Music is more than
pieces of plastic
By Ed Shane
CD sales suck.
When the weekly
SoundScan numbers circulate in our office, it
seems the totals each week are more tepid than
the week before. (SoundScan measures CD
purchases at the point of sale).
For one
miserable week back in April, the Top 10 CDs,
taken together, showed only 347,794 units sold.

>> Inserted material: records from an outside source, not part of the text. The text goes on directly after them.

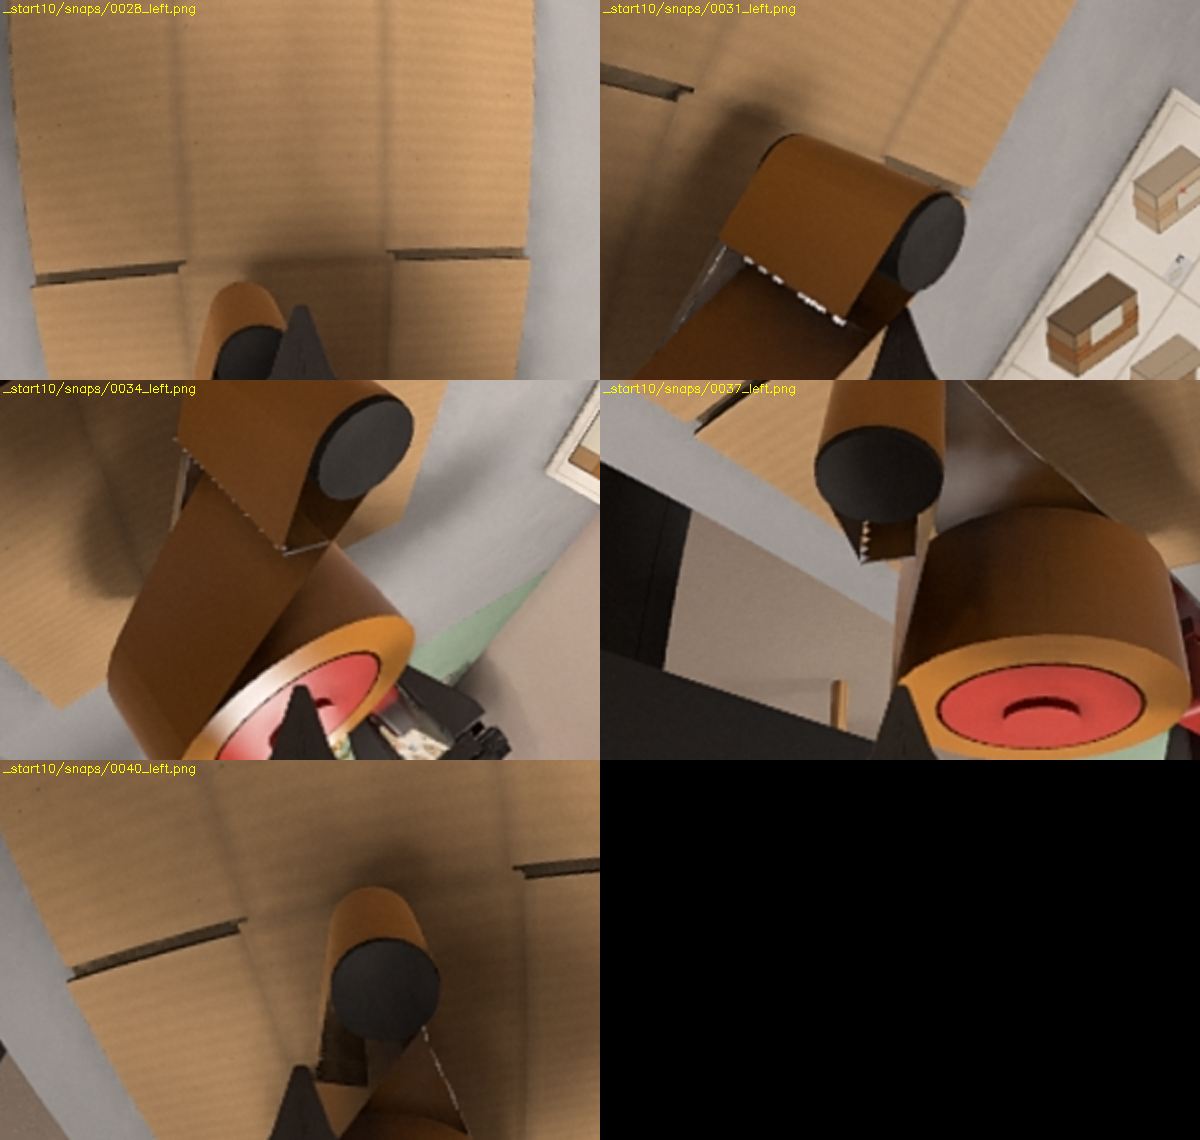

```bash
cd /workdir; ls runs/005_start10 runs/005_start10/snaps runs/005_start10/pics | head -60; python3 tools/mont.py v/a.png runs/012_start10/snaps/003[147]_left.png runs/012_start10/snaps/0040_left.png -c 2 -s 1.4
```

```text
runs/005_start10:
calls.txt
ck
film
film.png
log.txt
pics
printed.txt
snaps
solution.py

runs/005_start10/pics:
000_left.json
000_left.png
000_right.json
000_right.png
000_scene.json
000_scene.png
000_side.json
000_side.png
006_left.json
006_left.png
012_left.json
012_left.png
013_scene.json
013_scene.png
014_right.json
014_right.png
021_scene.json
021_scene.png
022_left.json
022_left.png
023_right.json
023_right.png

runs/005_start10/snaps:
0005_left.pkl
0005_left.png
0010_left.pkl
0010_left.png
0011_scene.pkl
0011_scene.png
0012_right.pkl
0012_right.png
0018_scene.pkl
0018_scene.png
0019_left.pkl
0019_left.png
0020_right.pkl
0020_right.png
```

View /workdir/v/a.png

That means the Top 10 combined wouldn’t qualify
for a Gold record, since 500,000 is the
threshold.
The Top 10 that
week included the soundtrack from Frozen;
Pharrell Williams’ G I R L, with the once
joyful, now annoying hit, “Happy”; and Luke
Bryan’s Crash My Party. Granted, all
those releases are well into their sales lives
and have each amassed well more than a million
units each.
Seriously?
Fewer than 350,000 units in the Top 10 in one
week?
It’s all too
clear that the CD is no longer the center of the
music universe.
I don’t know how
long I’ve said to my friends in the radio and
records industries that little pieces of
circular plastic are not the business.
Music is the
business; and music lovers want music easily
accessible. iTunes made it easy. Apple’s now
the leading music dealer in the world, and
that’s hardly their core business.
Take an artist
like Granger Smith, wildly popular in Texas, but
hardly a household name on the national scene.
Nonetheless, Granger has more than a million
digital downloads during his career. He was the
number one independent country artist digitally
in 2013 and still number one well into 2014 when
I wrote this on the first of May.
That’s just one
example among the 25 billion downloads Apple
reported at the iTunes store in February.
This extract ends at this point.